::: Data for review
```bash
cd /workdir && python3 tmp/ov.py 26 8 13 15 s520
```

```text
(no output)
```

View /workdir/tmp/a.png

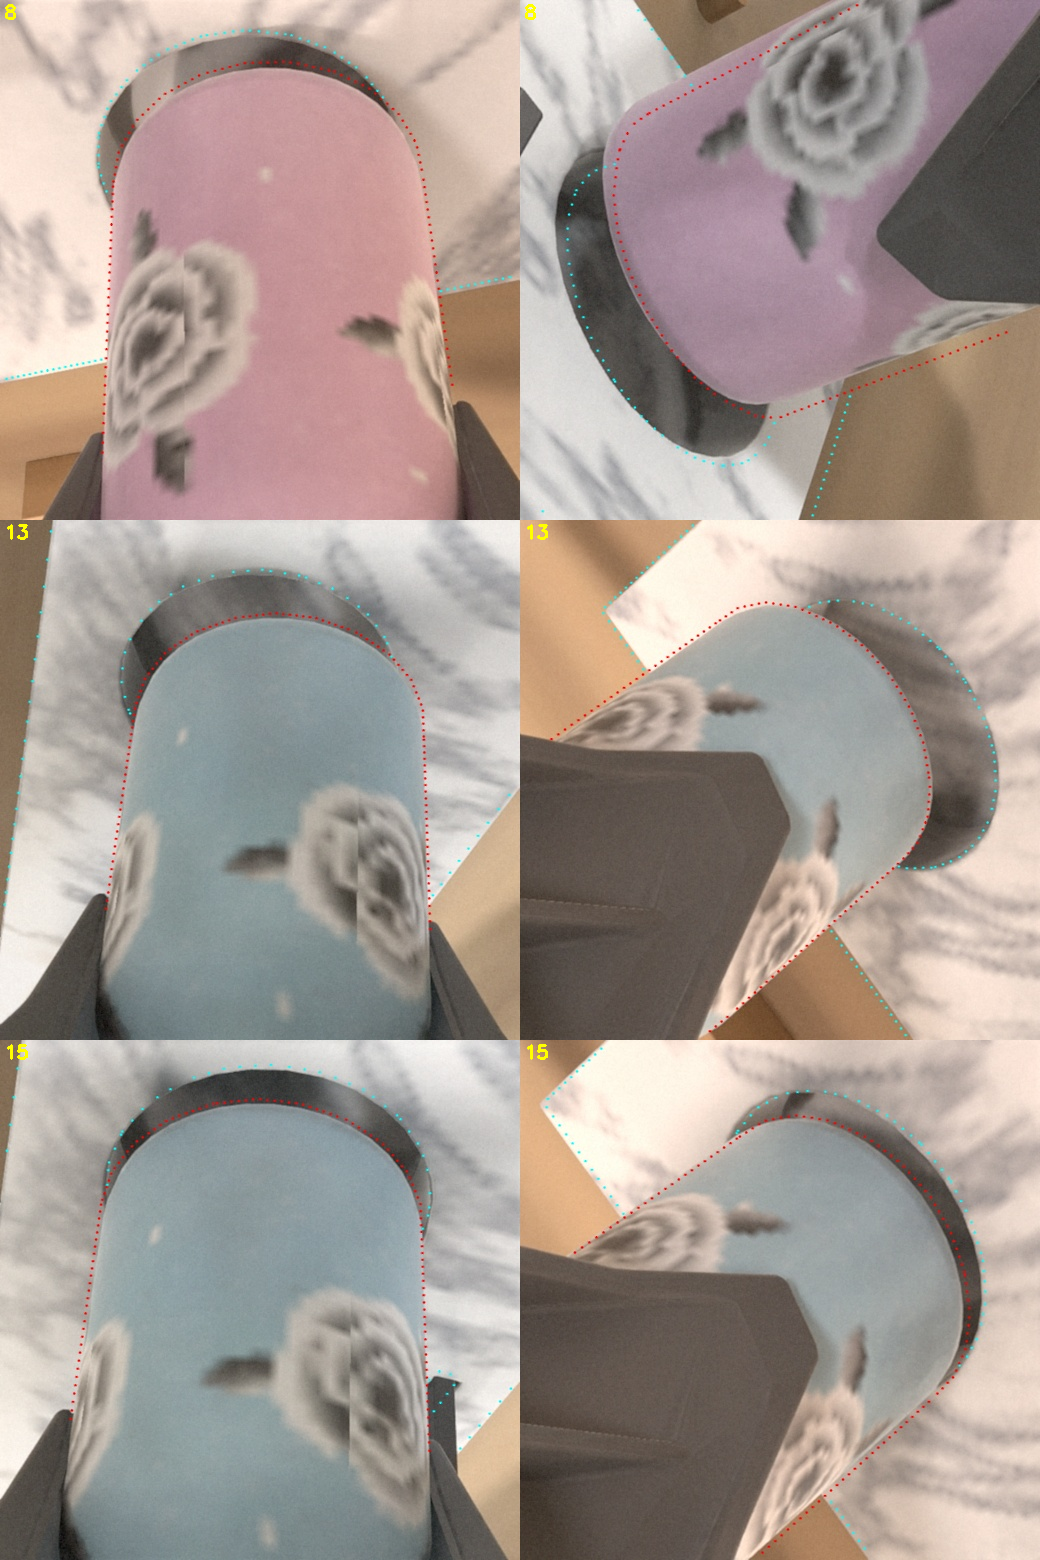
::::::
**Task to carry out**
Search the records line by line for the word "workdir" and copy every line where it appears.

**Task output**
cd /workdir && python3 tmp/ov.py 26 8 13 15 s520
View /workdir/tmp/a.png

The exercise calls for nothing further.